I do have one other script that essentially just kicks the Frame into the preferred art settings I like:
# SEE SOURCE FOR METHODS: https://github.com/NickWaterton/samsung-tv-ws-api/blob/9647fdb8556938b3369ac65f38f15108391c4267/samsungtvws/art.py import os from samsungtvws import SamsungTVWS TV_IP = "192.168.1.100" tv = SamsungTVWS(host=TV_IP) art = tv.art() art.set_slideshow_status(15) # shuffle is default # This automatically kicks the TV into art mode if it's not currently
Which essentially just says “Go into Art mode, on a shuffle slideshow with 15 minute image-swap times”. It’s just a handy little utility script to run if I want to reset the Frame into the right setting for my living room and I’m already on my computer.
YMMV!
Comments? Thoughts?
John s
Hey Jon, thanks for writing this up. It’s super helpful. Can you confirm that the IP address we switch out is the IP of the frame tv? Thanks.
Jon Sully (Author)
Hey John! Yes, you’ll want to put in the IP address of the TV, but I can’t say what your particular IP address is. If you power on the TV, you should be able to find “IP Status” in the Wifi settings and that should tell you what IP address it’s using.
Ed
Awesome Jon! Thanks!
Adam C
Hi Jon, great writeup - I set up a similar system around the same time you did, leveraging Nick’s work and with a lot of back & forth with him. (I’m not a dev, am learning a lot through trial & error and ChatGPT, and yeah, I did send $$ his way!) My scripts have been running steadily for months now, and the system generally works. Once in a while though, the TV seems to exit Art Mode. It will either go to the Art Mode homepage (where you select the art you want to display) or sometimes I come to find it in a screensaver mode, which I think probably happens when it sits on a homepage too long. So since I only use my Frame as a picture frame, it occurred to me that maybe I could put something into the script that checks whether the TV is in art mode every time it updates the slideshow, and forces art mode if the TV happens to be in any other mode.
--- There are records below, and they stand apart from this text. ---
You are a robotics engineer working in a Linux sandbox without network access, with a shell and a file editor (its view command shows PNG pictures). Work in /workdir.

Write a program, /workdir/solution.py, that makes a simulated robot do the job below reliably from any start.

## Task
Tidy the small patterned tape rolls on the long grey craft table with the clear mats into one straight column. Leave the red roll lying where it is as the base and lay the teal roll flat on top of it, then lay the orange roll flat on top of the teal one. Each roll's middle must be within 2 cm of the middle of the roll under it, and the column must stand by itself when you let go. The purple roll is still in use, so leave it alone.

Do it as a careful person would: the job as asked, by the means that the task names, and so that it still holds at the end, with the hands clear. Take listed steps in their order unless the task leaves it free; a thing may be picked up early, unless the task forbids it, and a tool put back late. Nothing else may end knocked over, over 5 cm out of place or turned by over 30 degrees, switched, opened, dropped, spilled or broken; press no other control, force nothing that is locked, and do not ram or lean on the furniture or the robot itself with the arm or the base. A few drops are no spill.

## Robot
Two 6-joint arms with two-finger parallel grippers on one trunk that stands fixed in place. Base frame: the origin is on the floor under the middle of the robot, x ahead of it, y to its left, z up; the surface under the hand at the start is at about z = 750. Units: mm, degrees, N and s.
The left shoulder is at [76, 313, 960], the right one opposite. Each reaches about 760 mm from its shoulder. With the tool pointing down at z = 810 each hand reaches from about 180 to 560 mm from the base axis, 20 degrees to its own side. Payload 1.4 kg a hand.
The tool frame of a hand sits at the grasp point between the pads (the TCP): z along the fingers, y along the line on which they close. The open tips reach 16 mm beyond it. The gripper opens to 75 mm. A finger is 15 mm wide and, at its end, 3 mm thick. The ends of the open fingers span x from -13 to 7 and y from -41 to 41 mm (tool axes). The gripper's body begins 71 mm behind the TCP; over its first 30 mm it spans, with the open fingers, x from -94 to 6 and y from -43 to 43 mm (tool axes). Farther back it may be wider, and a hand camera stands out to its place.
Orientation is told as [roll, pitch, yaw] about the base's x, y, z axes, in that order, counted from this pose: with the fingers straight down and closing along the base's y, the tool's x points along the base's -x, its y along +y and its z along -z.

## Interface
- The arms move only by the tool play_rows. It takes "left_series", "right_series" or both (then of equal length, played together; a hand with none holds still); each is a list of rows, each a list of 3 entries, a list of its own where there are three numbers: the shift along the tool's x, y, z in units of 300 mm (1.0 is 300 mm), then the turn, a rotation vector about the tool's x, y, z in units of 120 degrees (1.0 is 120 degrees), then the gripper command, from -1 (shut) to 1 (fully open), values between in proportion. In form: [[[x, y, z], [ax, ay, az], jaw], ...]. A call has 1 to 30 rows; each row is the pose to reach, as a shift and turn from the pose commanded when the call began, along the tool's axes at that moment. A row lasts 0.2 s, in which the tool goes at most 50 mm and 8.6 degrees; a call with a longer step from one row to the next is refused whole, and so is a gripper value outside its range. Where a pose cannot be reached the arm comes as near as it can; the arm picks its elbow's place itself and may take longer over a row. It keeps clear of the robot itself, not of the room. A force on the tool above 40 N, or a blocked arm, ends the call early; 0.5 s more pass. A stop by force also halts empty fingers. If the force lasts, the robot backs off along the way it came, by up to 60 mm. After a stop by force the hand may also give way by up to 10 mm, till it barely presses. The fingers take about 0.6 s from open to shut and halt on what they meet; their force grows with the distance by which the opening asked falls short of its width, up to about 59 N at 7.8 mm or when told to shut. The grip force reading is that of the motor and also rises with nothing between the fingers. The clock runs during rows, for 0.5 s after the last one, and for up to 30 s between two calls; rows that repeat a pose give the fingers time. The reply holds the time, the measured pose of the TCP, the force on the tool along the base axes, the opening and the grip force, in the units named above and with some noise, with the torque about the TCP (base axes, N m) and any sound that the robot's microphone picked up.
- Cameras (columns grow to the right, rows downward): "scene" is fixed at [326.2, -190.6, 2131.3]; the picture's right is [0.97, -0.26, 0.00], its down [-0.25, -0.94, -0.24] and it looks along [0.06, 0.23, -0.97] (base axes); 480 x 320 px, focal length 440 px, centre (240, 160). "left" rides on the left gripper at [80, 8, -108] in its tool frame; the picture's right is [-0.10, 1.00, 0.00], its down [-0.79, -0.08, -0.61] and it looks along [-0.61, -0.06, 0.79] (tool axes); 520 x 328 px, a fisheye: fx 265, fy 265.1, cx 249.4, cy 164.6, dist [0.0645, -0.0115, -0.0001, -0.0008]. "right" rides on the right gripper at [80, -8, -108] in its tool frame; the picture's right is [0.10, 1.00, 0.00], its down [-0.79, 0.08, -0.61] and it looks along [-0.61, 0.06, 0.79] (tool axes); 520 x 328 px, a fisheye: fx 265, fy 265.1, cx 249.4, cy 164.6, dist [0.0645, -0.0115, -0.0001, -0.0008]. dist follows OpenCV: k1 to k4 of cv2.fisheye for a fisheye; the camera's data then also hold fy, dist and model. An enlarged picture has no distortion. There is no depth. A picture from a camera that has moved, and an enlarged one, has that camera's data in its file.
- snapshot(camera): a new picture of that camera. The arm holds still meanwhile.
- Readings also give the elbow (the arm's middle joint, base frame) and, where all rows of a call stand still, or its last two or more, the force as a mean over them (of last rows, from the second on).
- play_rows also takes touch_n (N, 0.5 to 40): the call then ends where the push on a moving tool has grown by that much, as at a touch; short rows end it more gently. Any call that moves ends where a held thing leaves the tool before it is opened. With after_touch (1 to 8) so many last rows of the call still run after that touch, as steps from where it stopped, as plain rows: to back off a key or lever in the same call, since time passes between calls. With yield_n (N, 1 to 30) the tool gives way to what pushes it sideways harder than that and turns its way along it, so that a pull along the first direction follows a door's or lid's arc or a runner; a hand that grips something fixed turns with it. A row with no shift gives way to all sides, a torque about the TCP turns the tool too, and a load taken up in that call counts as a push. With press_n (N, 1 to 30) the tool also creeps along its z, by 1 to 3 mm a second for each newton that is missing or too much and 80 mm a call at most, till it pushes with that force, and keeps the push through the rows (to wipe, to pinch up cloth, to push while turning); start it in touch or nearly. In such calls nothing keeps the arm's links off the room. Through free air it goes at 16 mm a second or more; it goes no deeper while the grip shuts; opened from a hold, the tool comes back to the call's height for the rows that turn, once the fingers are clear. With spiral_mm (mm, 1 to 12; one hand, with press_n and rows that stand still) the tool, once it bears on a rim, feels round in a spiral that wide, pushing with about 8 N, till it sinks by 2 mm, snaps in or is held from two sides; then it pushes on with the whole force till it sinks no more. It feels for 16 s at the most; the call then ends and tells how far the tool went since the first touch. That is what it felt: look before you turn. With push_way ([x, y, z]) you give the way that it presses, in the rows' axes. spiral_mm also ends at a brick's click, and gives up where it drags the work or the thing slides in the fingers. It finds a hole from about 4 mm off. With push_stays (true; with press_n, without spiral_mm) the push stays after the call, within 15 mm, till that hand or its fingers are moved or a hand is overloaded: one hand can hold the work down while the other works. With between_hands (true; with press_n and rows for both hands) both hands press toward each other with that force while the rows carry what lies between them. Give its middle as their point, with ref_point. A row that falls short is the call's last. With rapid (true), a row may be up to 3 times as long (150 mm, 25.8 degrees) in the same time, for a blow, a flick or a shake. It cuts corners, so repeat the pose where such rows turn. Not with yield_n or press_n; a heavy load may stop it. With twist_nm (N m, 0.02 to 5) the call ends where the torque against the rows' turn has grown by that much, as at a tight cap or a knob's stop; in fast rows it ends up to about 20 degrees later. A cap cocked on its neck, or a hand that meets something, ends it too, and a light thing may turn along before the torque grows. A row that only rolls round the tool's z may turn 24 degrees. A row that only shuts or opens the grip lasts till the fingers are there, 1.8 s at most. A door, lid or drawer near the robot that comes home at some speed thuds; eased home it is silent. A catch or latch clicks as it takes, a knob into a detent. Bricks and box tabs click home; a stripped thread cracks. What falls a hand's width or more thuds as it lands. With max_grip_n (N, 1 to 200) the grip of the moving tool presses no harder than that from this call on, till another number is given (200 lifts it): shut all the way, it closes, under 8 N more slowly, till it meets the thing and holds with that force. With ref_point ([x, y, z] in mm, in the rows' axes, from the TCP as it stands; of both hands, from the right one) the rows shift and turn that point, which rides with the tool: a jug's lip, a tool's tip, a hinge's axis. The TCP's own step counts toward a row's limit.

Poking around in GPT, it is suggesting one way to do this, and it’s different from yours. Does simply having “art = tv.art()” change the TV to Art Mode? GPT is suggesting I try “tv.art().set_artmode(True)” and am curious what the difference is. Thanks!
Jon Sully (Author)
Hey Adam!
Happy to help 🙂
I can’t verify GPT’s suggestion but I can tell you that simply running tv.art()
does indeed kick the TV into Art mode. The only reason I save the returned value into that art
variable is because I do want to call a subsequent function (setting the slideshow timer). I could actually do that as a multi-chain function call, more similarly to what GPT suggested:
tv.art().set_slideshow_status(15)
But they’re equivalent.
Anyway, if you just add tv.art()
at the end of your script, that should cover you!
Adam C
Very exciting! I next time I can sit down and work on this, I will add that as a parameter that the user can specify whether to do this in the command line. If you’ve tested this from various pages (e.g. while playing live TV, while in screen saver, while on a settings page), let me know. Also, I would not want this to pull the TV out of the Art Mode Standby state. Do you know whether it would do that or whether I need to write a condition for that? Thanks!!